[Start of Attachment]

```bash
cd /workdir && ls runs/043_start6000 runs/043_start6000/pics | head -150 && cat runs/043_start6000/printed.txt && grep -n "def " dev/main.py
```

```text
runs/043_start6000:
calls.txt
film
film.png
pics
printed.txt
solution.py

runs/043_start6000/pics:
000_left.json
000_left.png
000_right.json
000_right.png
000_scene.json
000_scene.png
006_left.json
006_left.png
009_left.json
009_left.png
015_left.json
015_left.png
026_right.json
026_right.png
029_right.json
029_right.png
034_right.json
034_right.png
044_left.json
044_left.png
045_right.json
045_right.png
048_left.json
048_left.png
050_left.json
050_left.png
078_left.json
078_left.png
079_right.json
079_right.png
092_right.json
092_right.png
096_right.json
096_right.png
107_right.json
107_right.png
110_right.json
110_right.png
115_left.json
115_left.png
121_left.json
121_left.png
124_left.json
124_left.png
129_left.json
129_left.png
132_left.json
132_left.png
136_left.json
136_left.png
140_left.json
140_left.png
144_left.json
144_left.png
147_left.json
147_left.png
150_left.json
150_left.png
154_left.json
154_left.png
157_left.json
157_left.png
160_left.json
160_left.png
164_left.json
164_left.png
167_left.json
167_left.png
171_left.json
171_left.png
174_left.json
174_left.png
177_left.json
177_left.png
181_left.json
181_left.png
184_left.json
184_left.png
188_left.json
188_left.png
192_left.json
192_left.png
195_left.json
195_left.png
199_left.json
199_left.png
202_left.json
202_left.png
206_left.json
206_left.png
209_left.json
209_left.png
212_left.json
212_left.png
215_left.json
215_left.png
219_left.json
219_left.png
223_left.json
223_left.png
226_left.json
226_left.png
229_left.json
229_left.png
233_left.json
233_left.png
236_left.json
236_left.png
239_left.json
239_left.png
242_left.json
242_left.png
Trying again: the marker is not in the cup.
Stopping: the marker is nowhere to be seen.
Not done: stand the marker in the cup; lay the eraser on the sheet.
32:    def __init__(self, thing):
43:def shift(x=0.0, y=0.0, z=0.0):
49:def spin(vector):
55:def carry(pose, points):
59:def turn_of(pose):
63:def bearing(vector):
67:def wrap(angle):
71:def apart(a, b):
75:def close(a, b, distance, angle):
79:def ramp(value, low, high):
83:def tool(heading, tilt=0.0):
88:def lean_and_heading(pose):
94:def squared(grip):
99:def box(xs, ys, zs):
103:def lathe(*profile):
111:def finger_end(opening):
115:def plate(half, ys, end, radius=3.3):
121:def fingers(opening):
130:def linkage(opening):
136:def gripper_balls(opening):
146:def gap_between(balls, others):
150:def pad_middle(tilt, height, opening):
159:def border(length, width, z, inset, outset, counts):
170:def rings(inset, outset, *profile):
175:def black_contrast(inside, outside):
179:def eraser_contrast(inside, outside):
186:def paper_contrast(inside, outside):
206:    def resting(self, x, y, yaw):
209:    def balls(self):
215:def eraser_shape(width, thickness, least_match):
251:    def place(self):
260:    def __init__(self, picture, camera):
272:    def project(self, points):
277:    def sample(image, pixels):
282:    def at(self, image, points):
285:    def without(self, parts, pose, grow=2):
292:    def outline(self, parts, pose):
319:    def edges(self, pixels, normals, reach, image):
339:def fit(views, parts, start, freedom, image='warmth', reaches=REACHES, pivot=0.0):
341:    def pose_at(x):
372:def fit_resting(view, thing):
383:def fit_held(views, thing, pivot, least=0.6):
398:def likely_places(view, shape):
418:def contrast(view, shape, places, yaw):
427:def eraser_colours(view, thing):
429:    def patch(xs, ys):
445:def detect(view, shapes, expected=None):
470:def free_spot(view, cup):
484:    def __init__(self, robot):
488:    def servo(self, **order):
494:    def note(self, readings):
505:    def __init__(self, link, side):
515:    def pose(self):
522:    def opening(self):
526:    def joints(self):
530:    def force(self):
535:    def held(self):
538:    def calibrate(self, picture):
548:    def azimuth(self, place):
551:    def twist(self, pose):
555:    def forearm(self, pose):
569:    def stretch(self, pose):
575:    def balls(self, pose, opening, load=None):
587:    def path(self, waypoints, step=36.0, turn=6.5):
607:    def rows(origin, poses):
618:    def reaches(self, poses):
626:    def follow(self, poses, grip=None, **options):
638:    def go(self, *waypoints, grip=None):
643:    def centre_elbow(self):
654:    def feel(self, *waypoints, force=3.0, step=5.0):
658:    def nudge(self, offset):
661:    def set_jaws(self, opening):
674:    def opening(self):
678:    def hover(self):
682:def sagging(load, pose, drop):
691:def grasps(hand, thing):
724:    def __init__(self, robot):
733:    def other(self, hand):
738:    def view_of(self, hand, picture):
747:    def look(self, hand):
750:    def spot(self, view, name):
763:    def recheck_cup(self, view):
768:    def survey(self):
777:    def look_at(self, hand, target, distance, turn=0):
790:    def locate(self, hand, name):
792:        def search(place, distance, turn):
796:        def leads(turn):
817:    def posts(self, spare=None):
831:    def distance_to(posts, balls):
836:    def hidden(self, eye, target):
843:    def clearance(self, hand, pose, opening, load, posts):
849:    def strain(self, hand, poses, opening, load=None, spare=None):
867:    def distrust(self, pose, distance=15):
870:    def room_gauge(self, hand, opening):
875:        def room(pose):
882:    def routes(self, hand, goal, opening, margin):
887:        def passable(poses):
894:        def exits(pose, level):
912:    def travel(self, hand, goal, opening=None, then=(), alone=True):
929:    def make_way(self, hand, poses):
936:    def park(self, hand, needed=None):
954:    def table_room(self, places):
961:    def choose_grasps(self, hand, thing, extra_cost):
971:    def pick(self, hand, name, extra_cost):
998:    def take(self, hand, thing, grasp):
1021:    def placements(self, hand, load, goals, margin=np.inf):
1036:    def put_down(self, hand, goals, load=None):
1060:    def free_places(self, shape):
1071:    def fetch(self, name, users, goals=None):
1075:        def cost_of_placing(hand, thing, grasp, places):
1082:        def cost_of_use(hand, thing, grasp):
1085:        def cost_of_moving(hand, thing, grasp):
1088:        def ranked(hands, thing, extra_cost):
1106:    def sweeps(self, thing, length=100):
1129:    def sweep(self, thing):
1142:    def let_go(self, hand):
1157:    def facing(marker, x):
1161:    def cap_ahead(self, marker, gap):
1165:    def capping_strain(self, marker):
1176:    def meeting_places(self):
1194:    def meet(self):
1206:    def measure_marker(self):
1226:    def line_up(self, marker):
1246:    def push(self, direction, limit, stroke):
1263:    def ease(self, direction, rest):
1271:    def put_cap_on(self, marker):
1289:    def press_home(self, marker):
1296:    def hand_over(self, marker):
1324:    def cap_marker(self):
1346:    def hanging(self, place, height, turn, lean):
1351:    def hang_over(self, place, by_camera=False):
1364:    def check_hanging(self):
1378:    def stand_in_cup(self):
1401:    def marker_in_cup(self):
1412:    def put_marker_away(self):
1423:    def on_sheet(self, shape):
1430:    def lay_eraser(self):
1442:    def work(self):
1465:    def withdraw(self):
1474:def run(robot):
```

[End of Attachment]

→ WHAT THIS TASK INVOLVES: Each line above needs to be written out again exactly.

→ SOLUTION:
```bash
cd /workdir && ls runs/043_start6000 runs/043_start6000/pics | head -150 && cat runs/043_start6000/printed.txt && grep -n "def " dev/main.py
```

```text
runs/043_start6000:
calls.txt
film
film.png
pics
printed.txt
solution.py

runs/043_start6000/pics:
000_left.json
000_left.png
000_right.json
000_right.png
000_scene.json
000_scene.png
006_left.json
006_left.png
009_left.json
009_left.png
015_left.json
015_left.png
026_right.json
026_right.png
029_right.json
029_right.png
034_right.json
034_right.png
044_left.json
044_left.png
045_right.json
045_right.png
048_left.json
048_left.png
050_left.json
050_left.png
078_left.json
078_left.png
079_right.json
079_right.png
092_right.json
092_right.png
096_right.json
096_right.png
107_right.json
107_right.png
110_right.json
110_right.png
115_left.json
115_left.png
121_left.json
121_left.png
124_left.json
124_left.png
129_left.json
129_left.png
132_left.json
132_left.png
136_left.json
136_left.png
140_left.json
140_left.png
144_left.json
144_left.png
147_left.json
147_left.png
150_left.json
150_left.png
154_left.json
154_left.png
157_left.json
157_left.png
160_left.json
160_left.png
164_left.json
164_left.png
167_left.json
167_left.png
171_left.json
171_left.png
174_left.json
174_left.png
177_left.json
177_left.png
181_left.json
181_left.png
184_left.json
184_left.png
188_left.json
188_left.png
192_left.json
192_left.png
195_left.json
195_left.png
199_left.json
199_left.png
202_left.json
202_left.png
206_left.json
206_left.png
209_left.json
209_left.png
212_left.json
212_left.png
215_left.json
215_left.png
219_left.json
219_left.png
223_left.json
223_left.png
226_left.json
226_left.png
229_left.json
229_left.png
233_left.json
233_left.png
236_left.json
236_left.png
239_left.json
239_left.png
242_left.json
242_left.png
Trying again: the marker is not in the cup.
Stopping: the marker is nowhere to be seen.
Not done: stand the marker in the cup; lay the eraser on the sheet.
32:    def __init__(self, thing):
43:def shift(x=0.0, y=0.0, z=0.0):
49:def spin(vector):
55:def carry(pose, points):
59:def turn_of(pose):
63:def bearing(vector):
67:def wrap(angle):
71:def apart(a, b):
75:def close(a, b, distance, angle):
79:def ramp(value, low, high):
83:def tool(heading, tilt=0.0):
88:def lean_and_heading(pose):
94:def squared(grip):
99:def box(xs, ys, zs):
103:def lathe(*profile):
111:def finger_end(opening):
115:def plate(half, ys, end, radius=3.3):
121:def fingers(opening):
130:def linkage(opening):
136:def gripper_balls(opening):
146:def gap_between(balls, others):
150:def pad_middle(tilt, height, opening):
159:def border(length, width, z, inset, outset, counts):
170:def rings(inset, outset, *profile):
175:def black_contrast(inside, outside):
179:def eraser_contrast(inside, outside):
186:def paper_contrast(inside, outside):
206:    def resting(self, x, y, yaw):
209:    def balls(self):
215:def eraser_shape(width, thickness, least_match):
251:    def place(self):
260:    def __init__(self, picture, camera):
272:    def project(self, points):
277:    def sample(image, pixels):
282:    def at(self, image, points):
285:    def without(self, parts, pose, grow=2):
292:    def outline(self, parts, pose):
319:    def edges(self, pixels, normals, reach, image):
339:def fit(views, parts, start, freedom, image='warmth', reaches=REACHES, pivot=0.0):
341:    def pose_at(x):
372:def fit_resting(view, thing):
383:def fit_held(views, thing, pivot, least=0.6):
398:def likely_places(view, shape):
418:def contrast(view, shape, places, yaw):
427:def eraser_colours(view, thing):
429:    def patch(xs, ys):
445:def detect(view, shapes, expected=None):
470:def free_spot(view, cup):
484:    def __init__(self, robot):
488:    def servo(self, **order):
494:    def note(self, readings):
505:    def __init__(self, link, side):
515:    def pose(self):
522:    def opening(self):
526:    def joints(self):
530:    def force(self):
535:    def held(self):
538:    def calibrate(self, picture):
548:    def azimuth(self, place):
551:    def twist(self, pose):
555:    def forearm(self, pose):
569:    def stretch(self, pose):
575:    def balls(self, pose, opening, load=None):
587:    def path(self, waypoints, step=36.0, turn=6.5):
607:    def rows(origin, poses):
618:    def reaches(self, poses):
626:    def follow(self, poses, grip=None, **options):
638:    def go(self, *waypoints, grip=None):
643:    def centre_elbow(self):
654:    def feel(self, *waypoints, force=3.0, step=5.0):
658:    def nudge(self, offset):
661:    def set_jaws(self, opening):
674:    def opening(self):
678:    def hover(self):
682:def sagging(load, pose, drop):
691:def grasps(hand, thing):
724:    def __init__(self, robot):
733:    def other(self, hand):
738:    def view_of(self, hand, picture):
747:    def look(self, hand):
750:    def spot(self, view, name):
763:    def recheck_cup(self, view):
768:    def survey(self):
777:    def look_at(self, hand, target, distance, turn=0):
790:    def locate(self, hand, name):
792:        def search(place, distance, turn):
796:        def leads(turn):
817:    def posts(self, spare=None):
831:    def distance_to(posts, balls):
836:    def hidden(self, eye, target):
843:    def clearance(self, hand, pose, opening, load, posts):
849:    def strain(self, hand, poses, opening, load=None, spare=None):
867:    def distrust(self, pose, distance=15):
870:    def room_gauge(self, hand, opening):
875:        def room(pose):
882:    def routes(self, hand, goal, opening, margin):
887:        def passable(poses):
894:        def exits(pose, level):
912:    def travel(self, hand, goal, opening=None, then=(), alone=True):
929:    def make_way(self, hand, poses):
936:    def park(self, hand, needed=None):
954:    def table_room(self, places):
961:    def choose_grasps(self, hand, thing, extra_cost):
971:    def pick(self, hand, name, extra_cost):
998:    def take(self, hand, thing, grasp):
1021:    def placements(self, hand, load, goals, margin=np.inf):
1036:    def put_down(self, hand, goals, load=None):
1060:    def free_places(self, shape):
1071:    def fetch(self, name, users, goals=None):
1075:        def cost_of_placing(hand, thing, grasp, places):
1082:        def cost_of_use(hand, thing, grasp):
1085:        def cost_of_moving(hand, thing, grasp):
1088:        def ranked(hands, thing, extra_cost):
1106:    def sweeps(self, thing, length=100):
1129:    def sweep(self, thing):
1142:    def let_go(self, hand):
1157:    def facing(marker, x):
1161:    def cap_ahead(self, marker, gap):
1165:    def capping_strain(self, marker):
1176:    def meeting_places(self):
1194:    def meet(self):
1206:    def measure_marker(self):
1226:    def line_up(self, marker):
1246:    def push(self, direction, limit, stroke):
1263:    def ease(self, direction, rest):
1271:    def put_cap_on(self, marker):
1289:    def press_home(self, marker):
1296:    def hand_over(self, marker):
1324:    def cap_marker(self):
1346:    def hanging(self, place, height, turn, lean):
1351:    def hang_over(self, place, by_camera=False):
1364:    def check_hanging(self):
1378:    def stand_in_cup(self):
1401:    def marker_in_cup(self):
1412:    def put_marker_away(self):
1423:    def on_sheet(self, shape):
1430:    def lay_eraser(self):
1442:    def work(self):
1465:    def withdraw(self):
1474:def run(robot):
```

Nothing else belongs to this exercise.